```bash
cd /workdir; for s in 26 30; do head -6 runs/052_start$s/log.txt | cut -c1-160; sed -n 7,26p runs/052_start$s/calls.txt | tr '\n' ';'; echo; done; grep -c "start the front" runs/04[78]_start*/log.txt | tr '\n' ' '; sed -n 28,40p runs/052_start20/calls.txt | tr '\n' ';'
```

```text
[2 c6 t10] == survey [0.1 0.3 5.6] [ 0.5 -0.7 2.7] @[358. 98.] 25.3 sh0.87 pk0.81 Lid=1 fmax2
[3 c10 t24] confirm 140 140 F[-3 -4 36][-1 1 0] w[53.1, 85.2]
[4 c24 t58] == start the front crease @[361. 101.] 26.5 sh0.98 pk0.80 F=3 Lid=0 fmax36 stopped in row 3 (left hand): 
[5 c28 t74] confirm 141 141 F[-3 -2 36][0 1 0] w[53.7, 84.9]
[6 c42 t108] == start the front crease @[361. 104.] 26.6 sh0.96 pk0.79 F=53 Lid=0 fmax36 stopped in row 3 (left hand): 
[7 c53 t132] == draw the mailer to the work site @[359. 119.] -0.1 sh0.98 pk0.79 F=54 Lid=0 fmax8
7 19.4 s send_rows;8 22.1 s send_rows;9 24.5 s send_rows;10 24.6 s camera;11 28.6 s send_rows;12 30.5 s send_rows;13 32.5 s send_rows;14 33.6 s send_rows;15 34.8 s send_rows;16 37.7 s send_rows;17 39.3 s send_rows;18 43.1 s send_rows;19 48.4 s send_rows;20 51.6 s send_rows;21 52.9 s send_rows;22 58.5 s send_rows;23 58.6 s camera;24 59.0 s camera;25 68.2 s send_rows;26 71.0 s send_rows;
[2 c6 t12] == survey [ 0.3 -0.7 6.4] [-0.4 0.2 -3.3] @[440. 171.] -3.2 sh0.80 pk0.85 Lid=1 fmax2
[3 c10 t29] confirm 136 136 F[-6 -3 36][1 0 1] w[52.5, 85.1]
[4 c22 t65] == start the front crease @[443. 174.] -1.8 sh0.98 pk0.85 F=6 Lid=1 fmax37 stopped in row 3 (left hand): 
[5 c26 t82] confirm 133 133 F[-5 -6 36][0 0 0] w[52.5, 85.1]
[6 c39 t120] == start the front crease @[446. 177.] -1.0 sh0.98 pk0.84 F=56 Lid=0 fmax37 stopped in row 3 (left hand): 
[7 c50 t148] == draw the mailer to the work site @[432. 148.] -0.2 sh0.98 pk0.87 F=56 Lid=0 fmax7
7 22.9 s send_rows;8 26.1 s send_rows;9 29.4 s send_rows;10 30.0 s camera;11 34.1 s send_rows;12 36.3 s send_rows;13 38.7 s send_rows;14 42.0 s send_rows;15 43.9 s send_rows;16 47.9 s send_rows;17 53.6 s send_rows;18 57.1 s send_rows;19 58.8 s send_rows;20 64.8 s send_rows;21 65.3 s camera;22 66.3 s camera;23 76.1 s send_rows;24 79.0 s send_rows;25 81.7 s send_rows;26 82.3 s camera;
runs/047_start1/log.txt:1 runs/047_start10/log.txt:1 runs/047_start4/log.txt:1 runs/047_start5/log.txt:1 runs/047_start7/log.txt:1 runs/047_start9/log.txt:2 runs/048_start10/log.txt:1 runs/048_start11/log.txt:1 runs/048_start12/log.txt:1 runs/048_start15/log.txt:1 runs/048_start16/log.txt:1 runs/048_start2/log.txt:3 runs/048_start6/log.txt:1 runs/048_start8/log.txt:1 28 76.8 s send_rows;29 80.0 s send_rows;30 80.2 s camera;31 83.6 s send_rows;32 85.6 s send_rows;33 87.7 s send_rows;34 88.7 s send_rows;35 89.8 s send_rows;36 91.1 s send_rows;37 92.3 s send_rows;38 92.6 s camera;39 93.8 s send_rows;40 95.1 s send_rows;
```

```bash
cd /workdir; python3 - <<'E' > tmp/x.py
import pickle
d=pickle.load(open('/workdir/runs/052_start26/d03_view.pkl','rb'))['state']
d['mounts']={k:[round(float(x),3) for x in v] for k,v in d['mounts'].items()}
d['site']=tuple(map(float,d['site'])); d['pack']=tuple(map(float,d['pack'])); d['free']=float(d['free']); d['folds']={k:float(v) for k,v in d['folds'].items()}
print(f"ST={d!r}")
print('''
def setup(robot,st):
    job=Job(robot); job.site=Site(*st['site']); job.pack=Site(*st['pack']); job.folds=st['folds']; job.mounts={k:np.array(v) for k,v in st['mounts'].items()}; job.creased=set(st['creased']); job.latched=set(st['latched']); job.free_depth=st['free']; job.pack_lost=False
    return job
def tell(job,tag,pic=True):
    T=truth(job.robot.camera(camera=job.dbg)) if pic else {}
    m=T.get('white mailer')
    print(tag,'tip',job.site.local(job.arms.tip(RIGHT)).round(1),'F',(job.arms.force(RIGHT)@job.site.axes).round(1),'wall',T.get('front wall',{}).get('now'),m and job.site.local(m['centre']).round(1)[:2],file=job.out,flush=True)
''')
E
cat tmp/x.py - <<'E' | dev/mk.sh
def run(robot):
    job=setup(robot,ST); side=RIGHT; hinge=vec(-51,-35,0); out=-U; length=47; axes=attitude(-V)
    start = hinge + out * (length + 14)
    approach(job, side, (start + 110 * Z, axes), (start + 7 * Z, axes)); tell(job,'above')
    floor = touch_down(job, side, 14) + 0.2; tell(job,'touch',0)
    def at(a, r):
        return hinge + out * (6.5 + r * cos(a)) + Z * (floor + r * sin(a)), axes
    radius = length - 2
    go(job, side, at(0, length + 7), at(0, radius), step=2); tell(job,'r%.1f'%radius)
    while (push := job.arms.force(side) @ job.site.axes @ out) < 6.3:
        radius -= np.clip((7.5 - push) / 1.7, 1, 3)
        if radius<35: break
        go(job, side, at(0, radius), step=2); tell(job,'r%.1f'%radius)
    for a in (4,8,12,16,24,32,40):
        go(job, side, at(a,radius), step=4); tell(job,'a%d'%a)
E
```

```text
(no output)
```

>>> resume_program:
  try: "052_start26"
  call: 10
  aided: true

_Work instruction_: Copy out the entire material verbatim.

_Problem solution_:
```bash
cd /workdir; for s in 26 30; do head -6 runs/052_start$s/log.txt | cut -c1-160; sed -n 7,26p runs/052_start$s/calls.txt | tr '\n' ';'; echo; done; grep -c "start the front" runs/04[78]_start*/log.txt | tr '\n' ' '; sed -n 28,40p runs/052_start20/calls.txt | tr '\n' ';'
```

```text
[2 c6 t10] == survey [0.1 0.3 5.6] [ 0.5 -0.7 2.7] @[358. 98.] 25.3 sh0.87 pk0.81 Lid=1 fmax2
[3 c10 t24] confirm 140 140 F[-3 -4 36][-1 1 0] w[53.1, 85.2]
[4 c24 t58] == start the front crease @[361. 101.] 26.5 sh0.98 pk0.80 F=3 Lid=0 fmax36 stopped in row 3 (left hand): 
[5 c28 t74] confirm 141 141 F[-3 -2 36][0 1 0] w[53.7, 84.9]
[6 c42 t108] == start the front crease @[361. 104.] 26.6 sh0.96 pk0.79 F=53 Lid=0 fmax36 stopped in row 3 (left hand): 
[7 c53 t132] == draw the mailer to the work site @[359. 119.] -0.1 sh0.98 pk0.79 F=54 Lid=0 fmax8
7 19.4 s send_rows;8 22.1 s send_rows;9 24.5 s send_rows;10 24.6 s camera;11 28.6 s send_rows;12 30.5 s send_rows;13 32.5 s send_rows;14 33.6 s send_rows;15 34.8 s send_rows;16 37.7 s send_rows;17 39.3 s send_rows;18 43.1 s send_rows;19 48.4 s send_rows;20 51.6 s send_rows;21 52.9 s send_rows;22 58.5 s send_rows;23 58.6 s camera;24 59.0 s camera;25 68.2 s send_rows;26 71.0 s send_rows;
[2 c6 t12] == survey [ 0.3 -0.7 6.4] [-0.4 0.2 -3.3] @[440. 171.] -3.2 sh0.80 pk0.85 Lid=1 fmax2
[3 c10 t29] confirm 136 136 F[-6 -3 36][1 0 1] w[52.5, 85.1]
[4 c22 t65] == start the front crease @[443. 174.] -1.8 sh0.98 pk0.85 F=6 Lid=1 fmax37 stopped in row 3 (left hand): 
[5 c26 t82] confirm 133 133 F[-5 -6 36][0 0 0] w[52.5, 85.1]
[6 c39 t120] == start the front crease @[446. 177.] -1.0 sh0.98 pk0.84 F=56 Lid=0 fmax37 stopped in row 3 (left hand): 
[7 c50 t148] == draw the mailer to the work site @[432. 148.] -0.2 sh0.98 pk0.87 F=56 Lid=0 fmax7
7 22.9 s send_rows;8 26.1 s send_rows;9 29.4 s send_rows;10 30.0 s camera;11 34.1 s send_rows;12 36.3 s send_rows;13 38.7 s send_rows;14 42.0 s send_rows;15 43.9 s send_rows;16 47.9 s send_rows;17 53.6 s send_rows;18 57.1 s send_rows;19 58.8 s send_rows;20 64.8 s send_rows;21 65.3 s camera;22 66.3 s camera;23 76.1 s send_rows;24 79.0 s send_rows;25 81.7 s send_rows;26 82.3 s camera;
runs/047_start1/log.txt:1 runs/047_start10/log.txt:1 runs/047_start4/log.txt:1 runs/047_start5/log.txt:1 runs/047_start7/log.txt:1 runs/047_start9/log.txt:2 runs/048_start10/log.txt:1 runs/048_start11/log.txt:1 runs/048_start12/log.txt:1 runs/048_start15/log.txt:1 runs/048_start16/log.txt:1 runs/048_start2/log.txt:3 runs/048_start6/log.txt:1 runs/048_start8/log.txt:1 28 76.8 s send_rows;29 80.0 s send_rows;30 80.2 s camera;31 83.6 s send_rows;32 85.6 s send_rows;33 87.7 s send_rows;34 88.7 s send_rows;35 89.8 s send_rows;36 91.1 s send_rows;37 92.3 s send_rows;38 92.6 s camera;39 93.8 s send_rows;40 95.1 s send_rows;
```

```bash
cd /workdir; python3 - <<'E' > tmp/x.py
import pickle
d=pickle.load(open('/workdir/runs/052_start26/d03_view.pkl','rb'))['state']
d['mounts']={k:[round(float(x),3) for x in v] for k,v in d['mounts'].items()}
d['site']=tuple(map(float,d['site'])); d['pack']=tuple(map(float,d['pack'])); d['free']=float(d['free']); d['folds']={k:float(v) for k,v in d['folds'].items()}
print(f"ST={d!r}")
print('''
def setup(robot,st):
    job=Job(robot); job.site=Site(*st['site']); job.pack=Site(*st['pack']); job.folds=st['folds']; job.mounts={k:np.array(v) for k,v in st['mounts'].items()}; job.creased=set(st['creased']); job.latched=set(st['latched']); job.free_depth=st['free']; job.pack_lost=False
    return job
def tell(job,tag,pic=True):
    T=truth(job.robot.camera(camera=job.dbg)) if pic else {}
    m=T.get('white mailer')
    print(tag,'tip',job.site.local(job.arms.tip(RIGHT)).round(1),'F',(job.arms.force(RIGHT)@job.site.axes).round(1),'wall',T.get('front wall',{}).get('now'),m and job.site.local(m['centre']).round(1)[:2],file=job.out,flush=True)
''')
E
cat tmp/x.py - <<'E' | dev/mk.sh
def run(robot):
    job=setup(robot,ST); side=RIGHT; hinge=vec(-51,-35,0); out=-U; length=47; axes=attitude(-V)
    start = hinge + out * (length + 14)
    approach(job, side, (start + 110 * Z, axes), (start + 7 * Z, axes)); tell(job,'above')
    floor = touch_down(job, side, 14) + 0.2; tell(job,'touch',0)
    def at(a, r):
        return hinge + out * (6.5 + r * cos(a)) + Z * (floor + r * sin(a)), axes
    radius = length - 2
    go(job, side, at(0, length + 7), at(0, radius), step=2); tell(job,'r%.1f'%radius)
    while (push := job.arms.force(side) @ job.site.axes @ out) < 6.3:
        radius -= np.clip((7.5 - push) / 1.7, 1, 3)
        if radius<35: break
        go(job, side, at(0, radius), step=2); tell(job,'r%.1f'%radius)
    for a in (4,8,12,16,24,32,40):
        go(job, side, at(a,radius), step=4); tell(job,'a%d'%a)
E
```

```text
(no output)
```

>>> resume_program:
  try: "052_start26"
  call: 10
  aided: true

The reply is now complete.